Jasper Johns flag 1958 (Ruscha is a distinctly American artist, and many of his signposts, from auto design to the 20th Century Fox logo to word drawings like BABYCAKES, are very American).

Walker Evans, cars parked on a residential street. (When I saw the Ruscha and photography show at the Whitney last year, it occured to me that Ruscha was the source of banal, deadpan photography, but the lines seem to come from Walker Evans, and maybe Atget before him). For Ruscha, Evans's pictures are completed by the viewer's sensual experience, adding sound and smell (which distinguishes him from some of his odorless successors).

Edgerton's picture of a bullet going thru an apple. Made for scientific purposes but also = art.

Imperial war museum object: a bedpost? Bertelli's "Endless Mussolini." It "broke the sound barrier for me."

ANVIL! "It's American," a theme he brings up again. "It's what people ask you to carry upstairs. Endless Dumbo."

Ali by Kersh - American hero.

Clark Beyers "Barnyard Rembrandt" - painted advertisements on roofs. "never passed up a good roof."

Marilyn Reese - designed clover leaf interchange.

Lichetenstein sneakers. Showed a "total disrespect for aesthetics." "it was repulsive, then appealing, then profound - it made a convert out of me."

word paintings: BOSS HONK OOF ICE

"Course of Empire" Thos. Cole, a series of paintings that charted the rise and fall of a civilization, marked by the same mountain peak in the distance; reminds me of a sequence of drawings in CRUMB where the artist traced the devolution of a country lane into succesive layers of "progress" that ended in a horribly homogenous (yet darkly beautiful) array of chain stores and telephone wire.

zoom of fox logo as train photography: standard gas -- > zoom painting, lower left to upper right diagonal.
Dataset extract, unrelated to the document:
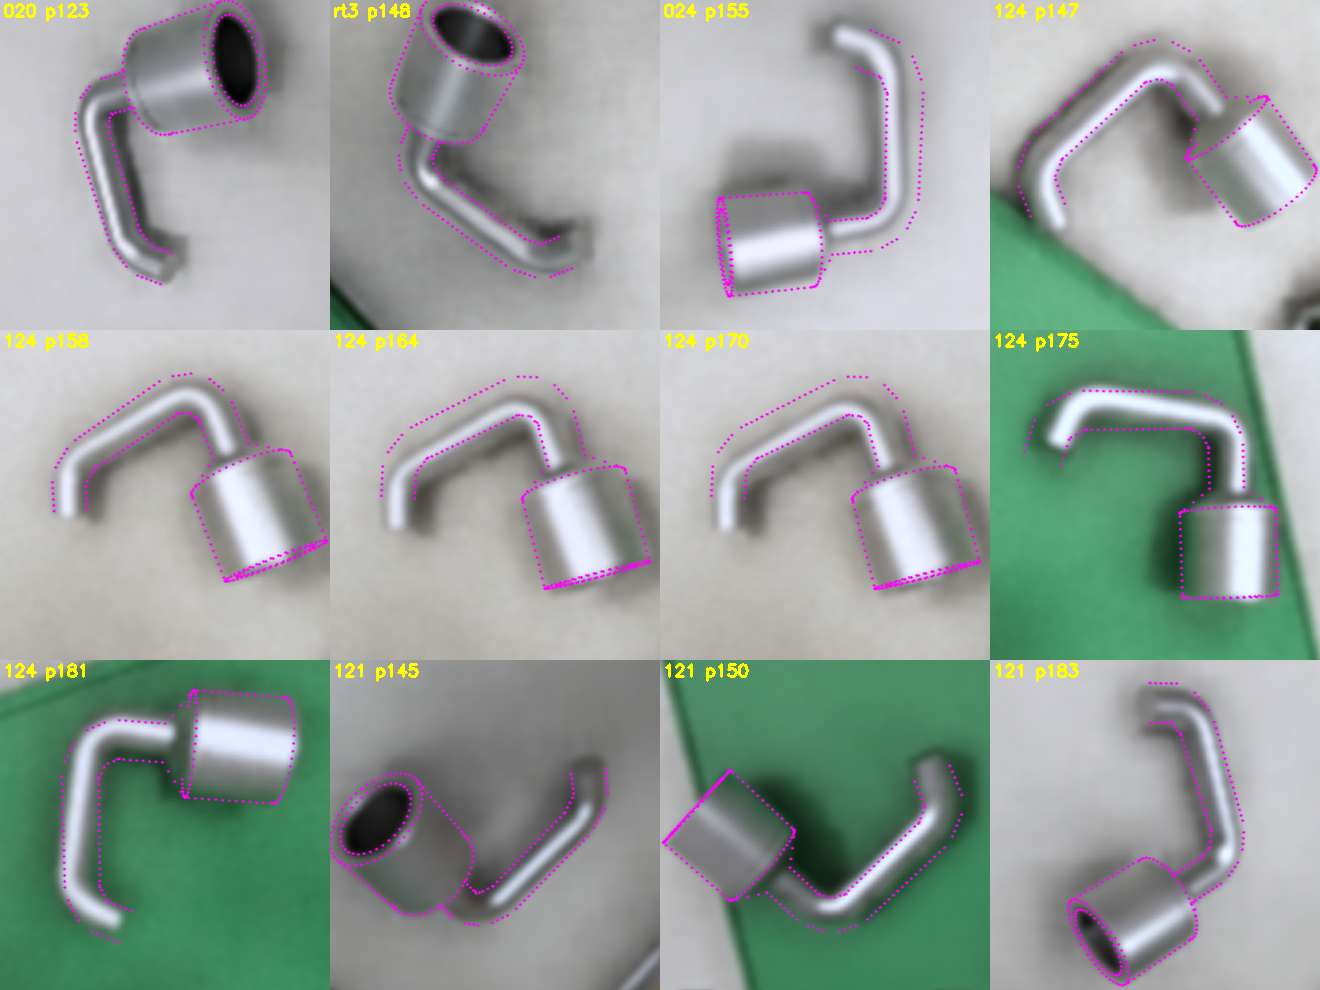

1850 Millet's Ophelia--> LA museum on fire: tragedy in serene setting. as opposed to Guernica, all tragedy (he didn't denigrate Picasso but that hit on why I find that the more Picasso I see the more he annoys me)

Urich - Withdrawal from Dunkirk?

clinical "little military figures ... frozen in an landscape: ENGINEER SURGICAL HYDRAULIC

broken glass - a 2-d taxidermy

organic paintings - stained moray and satin

SHE DIDN'T HAVE TO DO THAT (blood on satin)

'39 ford=elephant climbing up hill fuzziness, out of focus

AN EXHIBITION OF GASOLINE POWERED ENGINES: the light comes through a window at such a hard angle it "slams like a pound of bacon."

mountain backdrops: BLAST CURTAIN, PORCH CROP (palindromes)

paintings of ideas of things rather than things themselves.

CLARENCE JONES 1906-1987 REALLY KNEW HOW TO SHARPEN KNIVES (from dream)

redesigned US currency. Andrew Jackson's face was one of historical dignity; now he looks like he could be somebody "babbling on his cellphone in starbucks"

the perfect face of contentment: Mr. Maple.